Abstract

Aims: This study aims to analyze the effect of penetrating and blunt trauma on ocular axial length. Settings and Design: This is a retrospective study. Subjects and Methods: Seventy cases of unilateral ocular trauma visited between January 2012 and January 2015. Blunt and penetrating groups were formed based on the nature of injury. Mode, nature, age at injury, and presenting age were noted. Best-corrected visual acuity, axial length, keratometry, and biometric values of both eyes were documented. Factors statistically associated with changes in axial length in traumatic eyes were measured. Results: Mean axial length in penetrating trauma group was 25.31 mm (standard deviation [SD]: 1.75), and in blunt trauma group was 24.05 mm (SD: 1.13). Using regression analysis, if the axial length in control eye increases by 1 mm, then in the traumatic eye, it increases by 1.34 mm.
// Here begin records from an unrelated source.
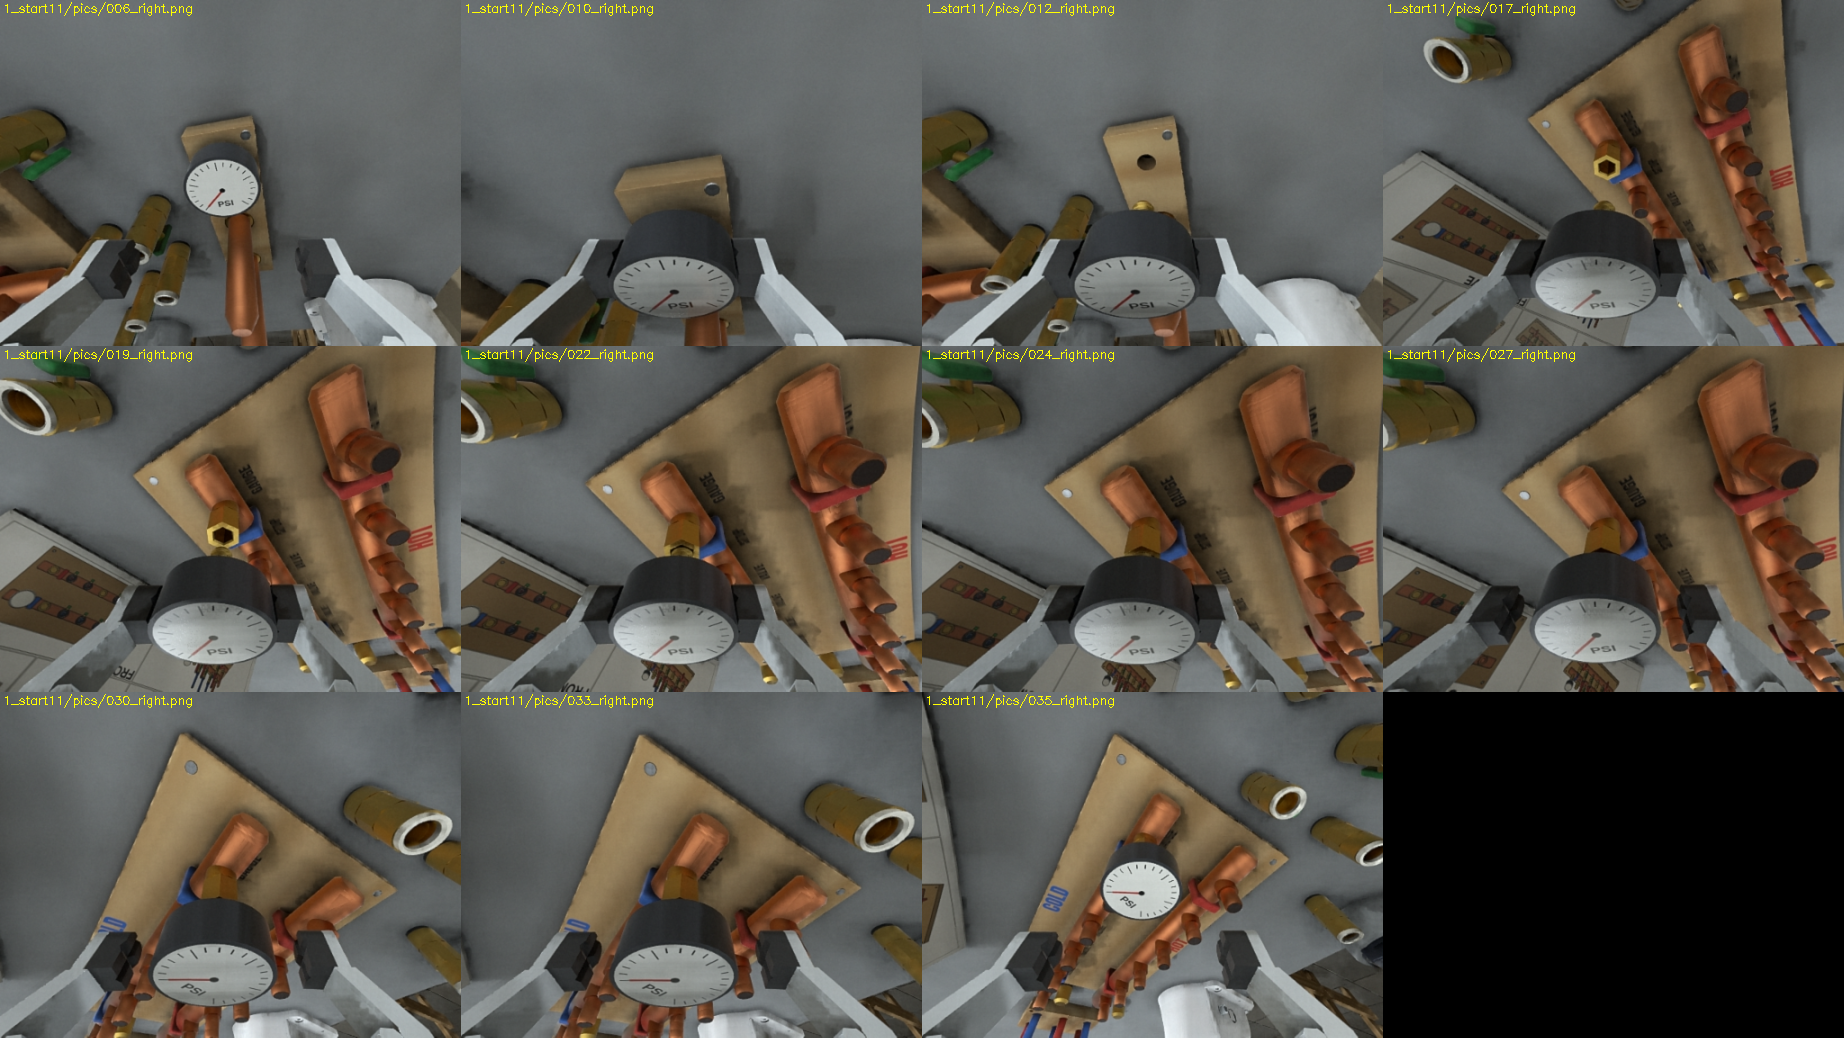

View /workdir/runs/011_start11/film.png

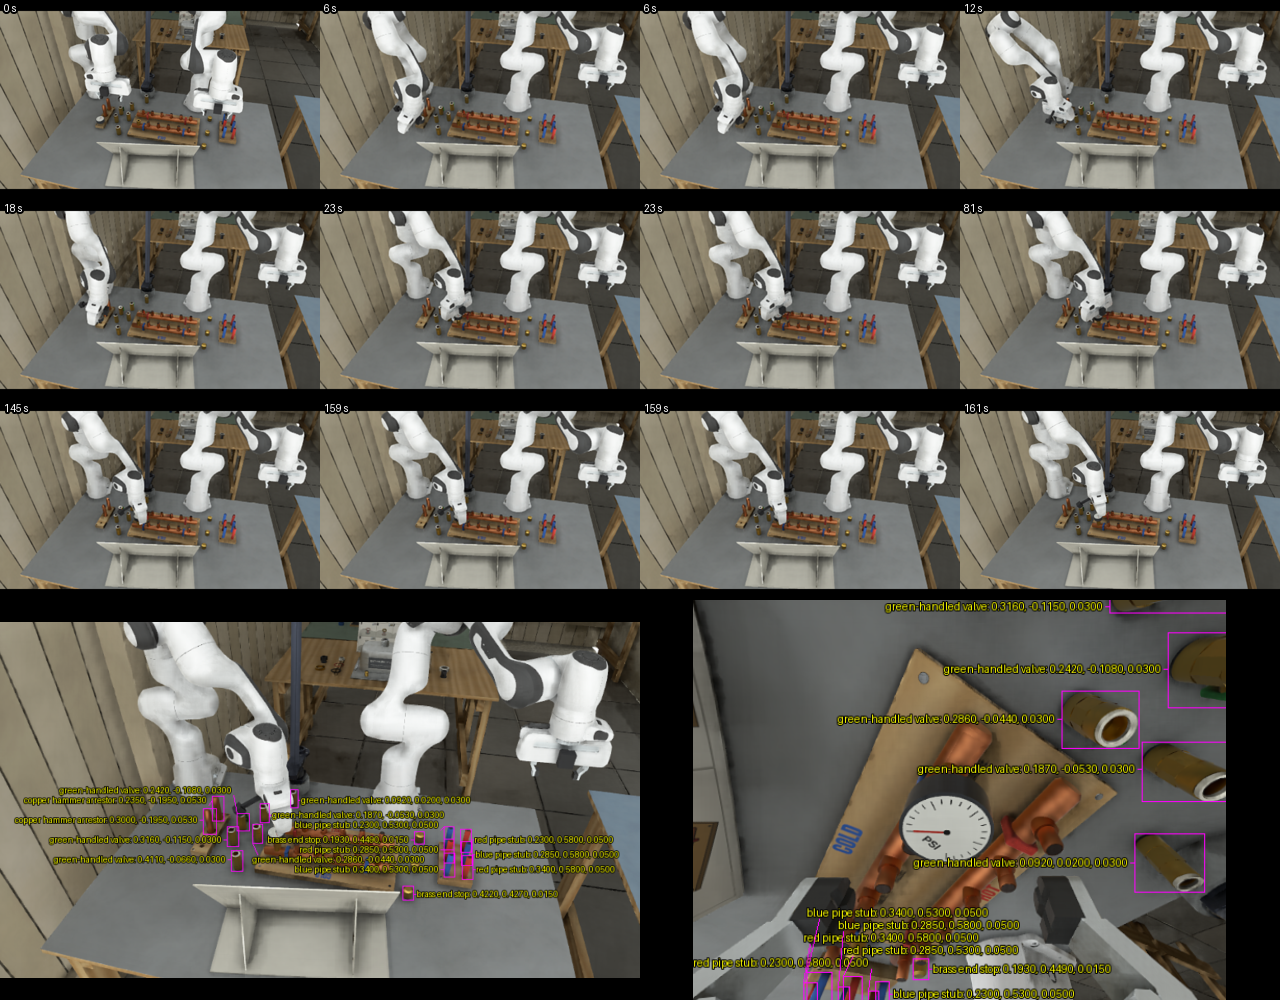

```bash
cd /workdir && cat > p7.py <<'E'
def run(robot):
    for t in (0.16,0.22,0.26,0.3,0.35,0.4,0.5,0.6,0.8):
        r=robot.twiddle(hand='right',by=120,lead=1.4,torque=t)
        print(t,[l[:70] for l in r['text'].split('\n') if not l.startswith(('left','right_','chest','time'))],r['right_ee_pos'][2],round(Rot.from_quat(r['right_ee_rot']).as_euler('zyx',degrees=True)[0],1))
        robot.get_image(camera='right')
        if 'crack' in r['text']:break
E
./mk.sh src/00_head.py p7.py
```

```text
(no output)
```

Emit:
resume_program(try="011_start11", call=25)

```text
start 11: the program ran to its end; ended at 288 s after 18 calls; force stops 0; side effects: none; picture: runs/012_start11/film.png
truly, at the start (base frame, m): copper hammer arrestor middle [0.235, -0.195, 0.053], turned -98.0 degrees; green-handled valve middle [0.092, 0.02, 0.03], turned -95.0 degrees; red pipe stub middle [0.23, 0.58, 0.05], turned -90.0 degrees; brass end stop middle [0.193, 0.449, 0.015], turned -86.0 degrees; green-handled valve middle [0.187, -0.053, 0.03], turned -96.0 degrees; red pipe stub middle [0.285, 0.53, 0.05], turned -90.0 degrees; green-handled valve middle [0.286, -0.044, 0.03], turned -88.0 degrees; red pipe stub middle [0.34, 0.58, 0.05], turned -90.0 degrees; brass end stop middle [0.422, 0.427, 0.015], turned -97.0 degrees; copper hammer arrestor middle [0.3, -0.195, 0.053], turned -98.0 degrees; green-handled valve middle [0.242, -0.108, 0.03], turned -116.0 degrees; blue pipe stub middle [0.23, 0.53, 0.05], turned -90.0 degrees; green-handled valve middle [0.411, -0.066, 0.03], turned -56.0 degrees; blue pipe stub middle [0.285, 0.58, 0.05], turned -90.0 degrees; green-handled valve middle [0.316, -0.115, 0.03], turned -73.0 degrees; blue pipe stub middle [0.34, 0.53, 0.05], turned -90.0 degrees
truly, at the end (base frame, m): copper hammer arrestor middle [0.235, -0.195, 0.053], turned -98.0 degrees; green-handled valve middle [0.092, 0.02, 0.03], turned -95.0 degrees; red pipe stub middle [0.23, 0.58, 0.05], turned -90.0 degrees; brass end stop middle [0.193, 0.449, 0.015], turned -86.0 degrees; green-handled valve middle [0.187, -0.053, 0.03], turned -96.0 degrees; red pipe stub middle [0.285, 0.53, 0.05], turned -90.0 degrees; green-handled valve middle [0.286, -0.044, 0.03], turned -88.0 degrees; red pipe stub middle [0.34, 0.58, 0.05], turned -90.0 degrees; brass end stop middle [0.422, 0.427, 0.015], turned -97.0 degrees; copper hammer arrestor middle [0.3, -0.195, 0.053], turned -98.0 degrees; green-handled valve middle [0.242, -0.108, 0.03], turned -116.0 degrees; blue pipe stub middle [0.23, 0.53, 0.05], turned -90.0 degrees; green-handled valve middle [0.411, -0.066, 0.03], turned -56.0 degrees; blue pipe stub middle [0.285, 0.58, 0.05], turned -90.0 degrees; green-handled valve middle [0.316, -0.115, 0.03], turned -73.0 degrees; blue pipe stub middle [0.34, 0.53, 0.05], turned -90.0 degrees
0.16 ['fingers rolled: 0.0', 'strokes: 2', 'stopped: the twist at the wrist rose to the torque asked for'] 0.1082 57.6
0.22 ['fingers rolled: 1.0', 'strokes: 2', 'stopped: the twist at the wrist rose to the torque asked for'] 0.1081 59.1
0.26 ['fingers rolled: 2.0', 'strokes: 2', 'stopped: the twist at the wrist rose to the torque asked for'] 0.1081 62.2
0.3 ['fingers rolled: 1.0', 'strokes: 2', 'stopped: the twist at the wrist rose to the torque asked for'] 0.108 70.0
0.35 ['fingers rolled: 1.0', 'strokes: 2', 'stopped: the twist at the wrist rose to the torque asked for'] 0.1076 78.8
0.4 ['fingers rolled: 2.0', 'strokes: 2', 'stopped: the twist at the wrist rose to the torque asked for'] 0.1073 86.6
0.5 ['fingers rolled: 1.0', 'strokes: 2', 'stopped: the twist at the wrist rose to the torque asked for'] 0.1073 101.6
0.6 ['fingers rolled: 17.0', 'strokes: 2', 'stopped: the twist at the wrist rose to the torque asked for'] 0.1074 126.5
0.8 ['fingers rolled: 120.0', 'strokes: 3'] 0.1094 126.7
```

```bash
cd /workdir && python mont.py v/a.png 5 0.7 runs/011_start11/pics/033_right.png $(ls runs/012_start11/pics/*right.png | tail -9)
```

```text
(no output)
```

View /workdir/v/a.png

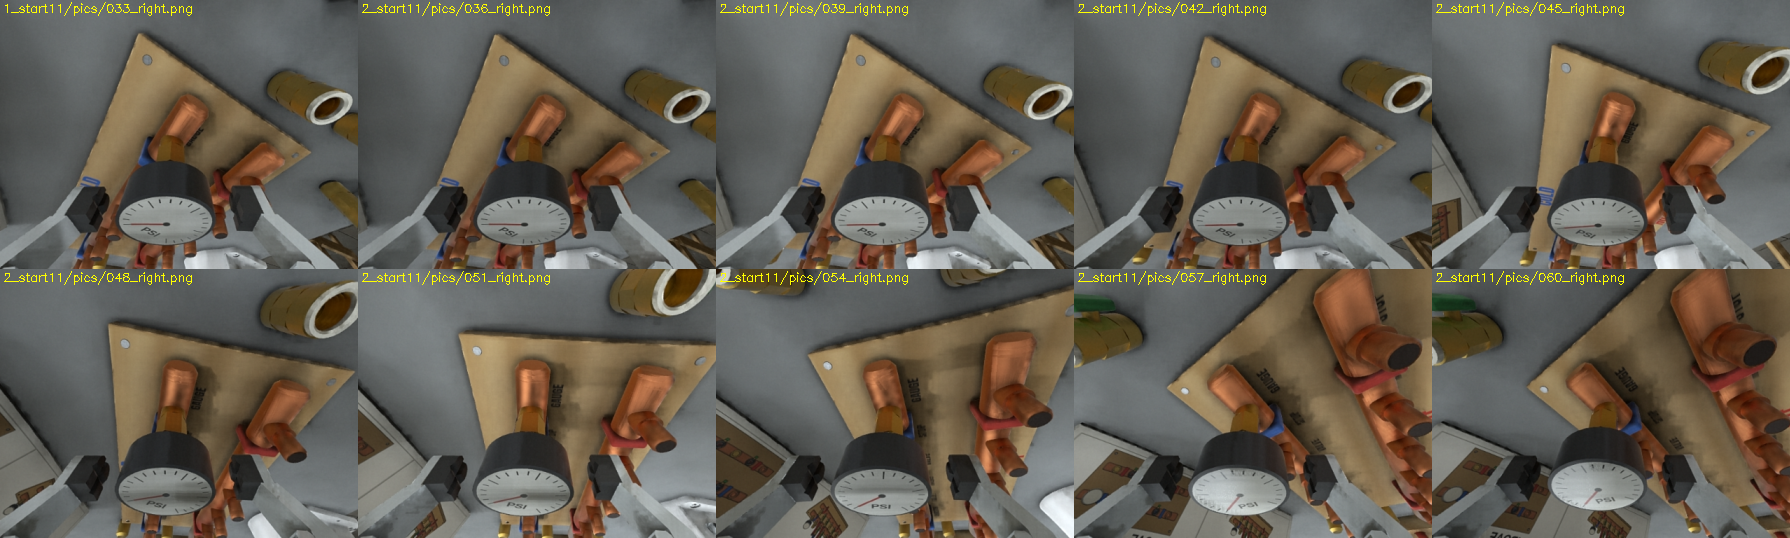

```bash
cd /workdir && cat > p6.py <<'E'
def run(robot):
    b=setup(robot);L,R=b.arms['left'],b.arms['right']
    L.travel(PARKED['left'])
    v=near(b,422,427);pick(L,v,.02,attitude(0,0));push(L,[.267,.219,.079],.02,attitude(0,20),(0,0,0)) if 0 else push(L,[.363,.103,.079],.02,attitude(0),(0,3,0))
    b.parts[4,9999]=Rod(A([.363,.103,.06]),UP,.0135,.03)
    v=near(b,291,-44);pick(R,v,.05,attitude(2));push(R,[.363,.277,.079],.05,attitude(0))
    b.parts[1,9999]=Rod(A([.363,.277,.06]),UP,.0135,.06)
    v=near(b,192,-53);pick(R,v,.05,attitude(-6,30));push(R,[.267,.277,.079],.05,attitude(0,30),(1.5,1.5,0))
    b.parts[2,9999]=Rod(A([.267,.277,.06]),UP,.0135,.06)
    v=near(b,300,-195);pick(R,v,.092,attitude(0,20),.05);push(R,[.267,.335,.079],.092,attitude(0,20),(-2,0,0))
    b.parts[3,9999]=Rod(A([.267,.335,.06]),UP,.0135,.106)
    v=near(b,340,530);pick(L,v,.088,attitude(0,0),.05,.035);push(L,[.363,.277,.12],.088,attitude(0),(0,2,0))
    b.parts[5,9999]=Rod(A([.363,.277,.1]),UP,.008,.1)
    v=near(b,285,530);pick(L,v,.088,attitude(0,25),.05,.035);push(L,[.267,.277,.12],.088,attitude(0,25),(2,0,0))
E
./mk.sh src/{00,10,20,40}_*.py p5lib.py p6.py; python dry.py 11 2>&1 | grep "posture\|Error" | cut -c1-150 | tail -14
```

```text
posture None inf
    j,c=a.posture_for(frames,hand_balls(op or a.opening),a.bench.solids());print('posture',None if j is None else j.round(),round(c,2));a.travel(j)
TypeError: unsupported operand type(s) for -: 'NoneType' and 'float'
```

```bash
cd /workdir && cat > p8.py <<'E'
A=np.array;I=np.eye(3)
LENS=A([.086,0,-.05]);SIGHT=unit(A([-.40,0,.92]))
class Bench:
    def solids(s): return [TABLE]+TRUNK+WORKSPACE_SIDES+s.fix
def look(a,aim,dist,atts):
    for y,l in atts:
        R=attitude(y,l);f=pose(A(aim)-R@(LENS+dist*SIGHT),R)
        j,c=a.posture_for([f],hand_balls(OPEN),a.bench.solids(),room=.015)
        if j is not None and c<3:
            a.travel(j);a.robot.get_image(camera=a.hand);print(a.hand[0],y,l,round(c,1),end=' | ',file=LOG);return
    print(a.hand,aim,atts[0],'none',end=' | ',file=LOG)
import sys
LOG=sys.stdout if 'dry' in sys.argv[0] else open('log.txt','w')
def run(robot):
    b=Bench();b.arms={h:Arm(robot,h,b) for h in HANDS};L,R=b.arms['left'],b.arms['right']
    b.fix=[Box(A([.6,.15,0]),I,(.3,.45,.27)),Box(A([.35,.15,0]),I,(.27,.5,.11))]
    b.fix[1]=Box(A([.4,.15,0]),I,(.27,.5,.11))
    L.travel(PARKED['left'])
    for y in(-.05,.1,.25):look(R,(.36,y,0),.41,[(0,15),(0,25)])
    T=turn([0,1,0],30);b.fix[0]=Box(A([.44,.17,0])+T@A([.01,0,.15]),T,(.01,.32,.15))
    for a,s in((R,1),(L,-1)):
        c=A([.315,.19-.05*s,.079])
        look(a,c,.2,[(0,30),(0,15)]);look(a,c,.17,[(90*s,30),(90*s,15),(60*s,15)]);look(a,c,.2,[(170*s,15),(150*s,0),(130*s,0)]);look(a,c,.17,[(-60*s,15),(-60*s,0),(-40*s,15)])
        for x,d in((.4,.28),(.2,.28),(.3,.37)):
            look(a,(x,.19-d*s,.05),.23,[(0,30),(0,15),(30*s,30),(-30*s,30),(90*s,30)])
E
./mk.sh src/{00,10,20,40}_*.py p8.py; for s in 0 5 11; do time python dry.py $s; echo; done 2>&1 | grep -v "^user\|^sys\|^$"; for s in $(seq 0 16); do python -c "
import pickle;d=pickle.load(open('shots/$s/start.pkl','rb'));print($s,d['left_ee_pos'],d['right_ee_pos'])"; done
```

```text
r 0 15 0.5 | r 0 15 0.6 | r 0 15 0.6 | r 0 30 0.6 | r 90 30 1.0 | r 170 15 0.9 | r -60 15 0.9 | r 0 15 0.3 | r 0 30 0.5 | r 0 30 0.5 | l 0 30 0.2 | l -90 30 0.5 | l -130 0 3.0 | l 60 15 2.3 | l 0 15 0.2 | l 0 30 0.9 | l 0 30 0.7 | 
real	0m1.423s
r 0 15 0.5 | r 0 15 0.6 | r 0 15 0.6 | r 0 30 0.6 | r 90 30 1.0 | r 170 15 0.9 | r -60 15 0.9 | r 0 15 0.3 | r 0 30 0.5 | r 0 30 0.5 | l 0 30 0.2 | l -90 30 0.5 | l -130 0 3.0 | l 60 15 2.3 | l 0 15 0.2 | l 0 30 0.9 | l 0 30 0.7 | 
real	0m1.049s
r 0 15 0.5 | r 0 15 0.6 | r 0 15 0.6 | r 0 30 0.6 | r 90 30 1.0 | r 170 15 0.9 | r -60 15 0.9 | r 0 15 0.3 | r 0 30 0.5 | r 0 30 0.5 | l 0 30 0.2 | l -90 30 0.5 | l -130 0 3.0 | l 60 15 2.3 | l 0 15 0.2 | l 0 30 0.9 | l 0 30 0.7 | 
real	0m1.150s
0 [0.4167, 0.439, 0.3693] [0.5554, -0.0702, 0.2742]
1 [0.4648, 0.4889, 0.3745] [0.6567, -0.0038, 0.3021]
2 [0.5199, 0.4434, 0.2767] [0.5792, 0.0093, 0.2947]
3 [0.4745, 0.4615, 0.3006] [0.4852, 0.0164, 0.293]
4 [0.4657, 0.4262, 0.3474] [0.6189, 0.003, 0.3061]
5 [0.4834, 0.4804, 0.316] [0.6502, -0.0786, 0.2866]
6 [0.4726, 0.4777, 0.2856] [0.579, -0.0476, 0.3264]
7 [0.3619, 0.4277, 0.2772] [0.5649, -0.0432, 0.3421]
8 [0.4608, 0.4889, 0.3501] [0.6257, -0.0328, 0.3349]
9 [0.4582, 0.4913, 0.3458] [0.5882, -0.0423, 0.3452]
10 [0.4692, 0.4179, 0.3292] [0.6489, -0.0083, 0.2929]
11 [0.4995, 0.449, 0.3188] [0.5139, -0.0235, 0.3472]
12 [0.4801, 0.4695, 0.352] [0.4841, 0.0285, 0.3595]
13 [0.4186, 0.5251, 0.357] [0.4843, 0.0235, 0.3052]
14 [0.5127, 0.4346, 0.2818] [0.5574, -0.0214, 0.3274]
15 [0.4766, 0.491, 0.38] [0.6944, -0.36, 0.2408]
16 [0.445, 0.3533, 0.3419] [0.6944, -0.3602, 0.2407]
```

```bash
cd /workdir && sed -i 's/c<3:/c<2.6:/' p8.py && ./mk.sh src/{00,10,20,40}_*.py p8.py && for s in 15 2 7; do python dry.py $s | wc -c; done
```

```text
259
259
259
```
Similarly, age at injury, penetrating trauma and longer duration between injury and presentation were statistically significant factors associated with increase in axial length in the traumatic eyes. Conclusions: Elongation of the eyeball is significantly greater in penetrating trauma than in blunt trauma. Trauma at a younger age; presentation at a later age and penetrating type of trauma are statistically significant factors associated with an increase in axial length in the traumatic eye.